Parfois on aimerait, face à la violence du monde, qu’un garçon vous prenne dans ses bras et murmure : « Ça ira, je suis là, on connaîtra des jours meilleurs… »

lundi 6 juillet 2015

Νε, φιλοτιμώ!

Oui, j'ai ressenti une immense fierté et senti le sens de l'honneur de cet όχι prononcé par une immense majorité. Comme j'aurais aimé passer rue Ermou pour accompagner cette foule immense jusqu'à Syntagma et dire ma joie, la partager avec les amis grecs ! Alité, je n'ai pu que de loin suivre les événements de Grèce, mais ma pensée et mon esprit étaient tout entiers à ressentir cette immense émotion, d'une portée certes symbolique, mais ô combien importante : cette consultation populaire que d'aucuns mauvais esprits en Occident contestaient, la disant anticonstitutionnelle (!) fut pourtant approuvée par le Conseil constitutionnel grec. Malgré la désinformation constante, malgré la parole offerte dans les médias aux partisans de l'économie ultralibérale prônant le « oui » (oui à l'austérité, oui aux suicides des retraités, oui à l'asservissement de la Grèce en général, oui au démantèlement des services publics, oui à la privatisation des biens communs, oui au rejet par les hôpitaux des personnes indigentes...), l'idée qu'une autre Europe est possible fait son chemin. Le sinistre Claude Guéant, invité sur les ondes de France Inter, a fustigé une fois de plus Alèxis Tsípras l'accusant de tous les maux. Claude Guéant, lui même mis en examen pour des affaires  douteuses alors qu'il était ministre de Nicolas Sarkozy, n'a même pas la décence de la retenue : « Les Grecs ont vécu au-dessus de leurs moyens. » a-t-il dit.

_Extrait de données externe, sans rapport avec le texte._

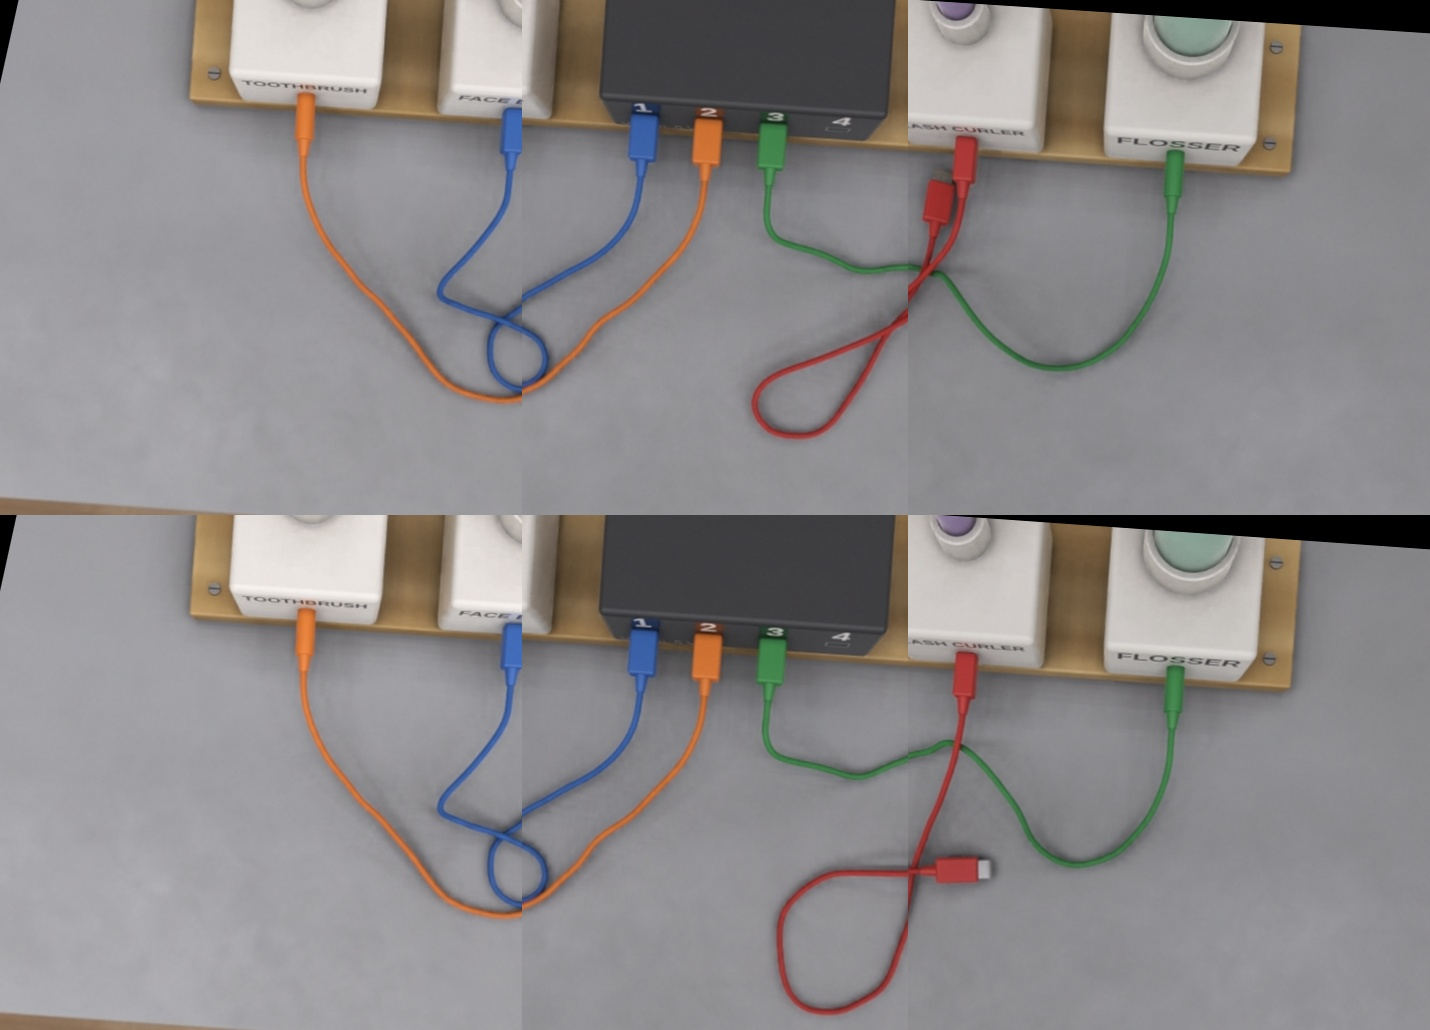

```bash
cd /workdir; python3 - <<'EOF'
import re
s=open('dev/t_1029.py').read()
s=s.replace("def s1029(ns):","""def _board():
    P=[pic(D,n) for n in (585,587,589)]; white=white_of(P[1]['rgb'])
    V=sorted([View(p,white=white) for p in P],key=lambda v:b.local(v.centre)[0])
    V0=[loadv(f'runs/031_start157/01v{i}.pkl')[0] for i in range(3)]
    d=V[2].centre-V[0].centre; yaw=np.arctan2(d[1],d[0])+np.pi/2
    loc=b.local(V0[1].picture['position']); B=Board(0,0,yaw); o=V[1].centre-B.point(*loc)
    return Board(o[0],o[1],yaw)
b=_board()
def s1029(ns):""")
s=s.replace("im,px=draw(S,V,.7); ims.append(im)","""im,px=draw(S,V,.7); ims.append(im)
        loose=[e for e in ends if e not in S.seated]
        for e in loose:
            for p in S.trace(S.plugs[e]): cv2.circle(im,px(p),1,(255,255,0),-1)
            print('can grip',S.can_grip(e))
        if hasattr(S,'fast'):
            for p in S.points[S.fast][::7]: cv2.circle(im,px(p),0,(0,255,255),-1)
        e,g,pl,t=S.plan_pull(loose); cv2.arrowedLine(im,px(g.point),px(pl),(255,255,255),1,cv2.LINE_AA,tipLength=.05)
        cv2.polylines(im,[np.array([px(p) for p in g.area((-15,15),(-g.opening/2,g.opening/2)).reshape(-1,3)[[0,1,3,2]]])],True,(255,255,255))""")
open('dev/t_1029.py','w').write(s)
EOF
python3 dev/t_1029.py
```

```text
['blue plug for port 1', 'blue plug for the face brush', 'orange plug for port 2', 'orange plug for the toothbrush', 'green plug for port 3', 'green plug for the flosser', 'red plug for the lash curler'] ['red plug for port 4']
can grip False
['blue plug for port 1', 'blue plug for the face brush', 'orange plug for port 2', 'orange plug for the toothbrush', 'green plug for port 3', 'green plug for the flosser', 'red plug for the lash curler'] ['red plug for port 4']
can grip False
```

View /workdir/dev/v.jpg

De quels Grecs parle-t-il ? De ceux qui ont profité de l'argent de l'Europe, les coteries Caramanlis-Samaras-Papandréou, qui ont appelé à voter oui, ceux dont les appartements luxueux à Athènes sont une gifle à ceux qui dorment dans la rue et dans les bâtiments en chantiers ? 


Les Grecs, expression utilisée de manière générale, est un stéréotype idéologiquement très connoté : on disait autrefois « les Ecossais sont ceci, Les noirs sont cela, etc... ». Cette vieille pensée archaïque, profondément discriminante, n'a pas disparu des fondements idéologiques des droites européennes. J'ai rappelé, dans un billet récent, la définition par le Petit Larousse, en 1935,  de l'entrée  « grec ». Je ne suis pas sûr que ces vieilles lunes n'aient plus cours encore aujourd'hui.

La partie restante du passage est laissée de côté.